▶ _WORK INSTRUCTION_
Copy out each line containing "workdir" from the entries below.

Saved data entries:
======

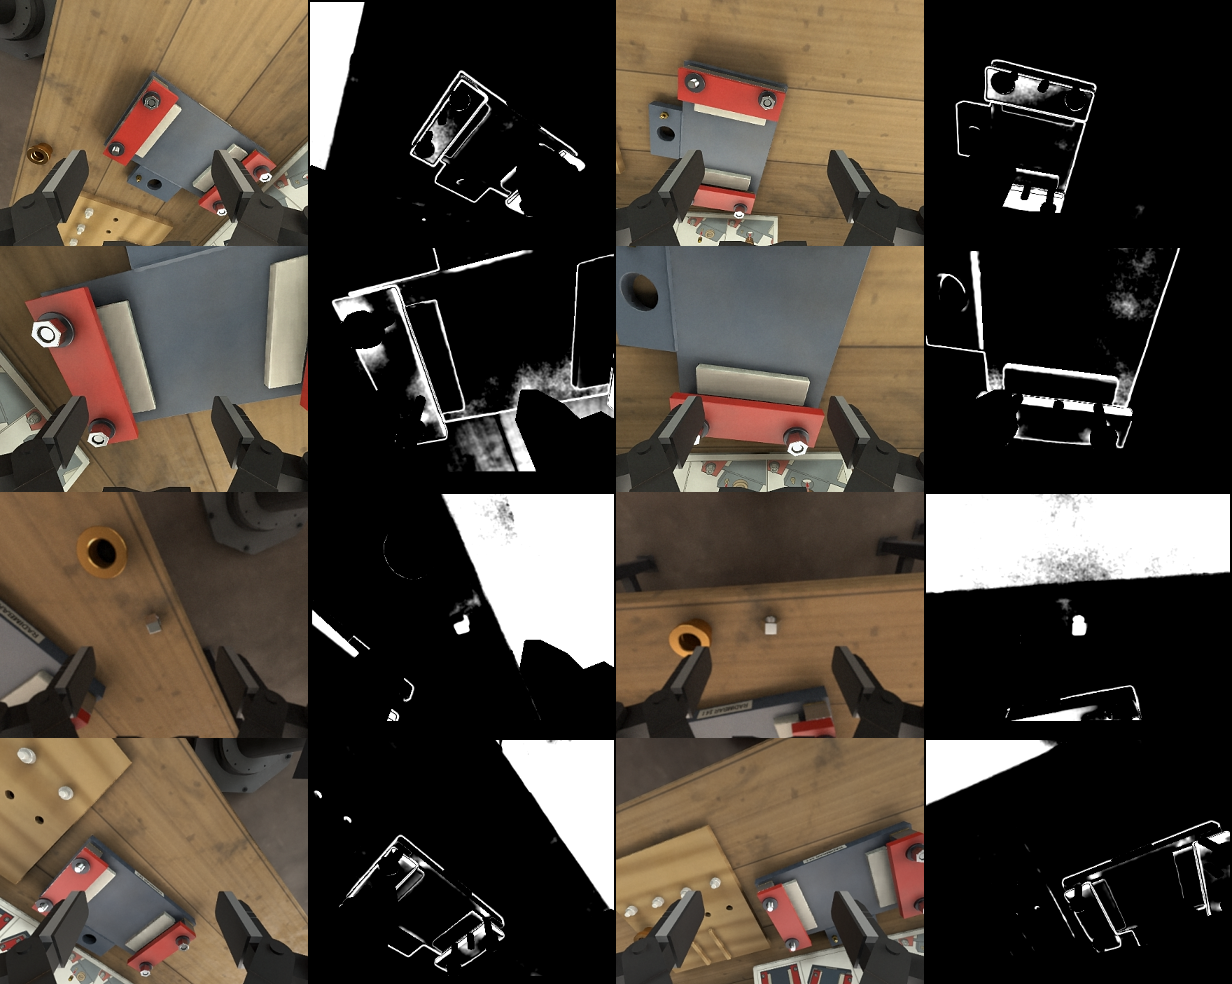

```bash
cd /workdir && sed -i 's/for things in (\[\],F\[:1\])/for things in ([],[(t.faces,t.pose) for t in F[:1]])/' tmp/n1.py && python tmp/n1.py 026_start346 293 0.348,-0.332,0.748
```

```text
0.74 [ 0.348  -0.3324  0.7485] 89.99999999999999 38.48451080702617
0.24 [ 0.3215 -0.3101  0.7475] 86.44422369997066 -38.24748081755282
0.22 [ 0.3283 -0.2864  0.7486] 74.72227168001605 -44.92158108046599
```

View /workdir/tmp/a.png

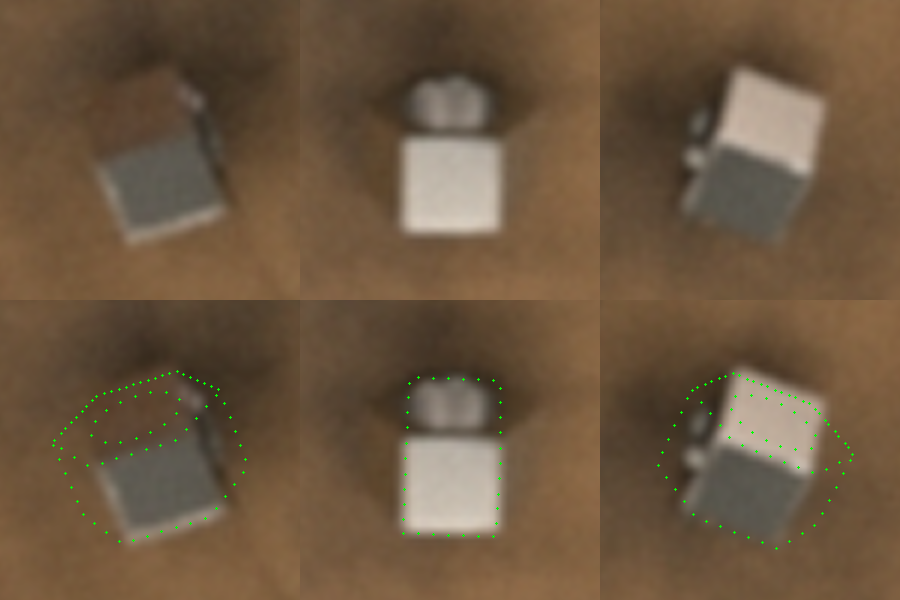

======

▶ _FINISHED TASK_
cd /workdir && sed -i 's/for things in (\[\],F\[:1\])/for things in ([],[(t.faces,t.pose) for t in F[:1]])/' tmp/n1.py && python tmp/n1.py 026_start346 293 0.348,-0.332,0.748
View /workdir/tmp/a.png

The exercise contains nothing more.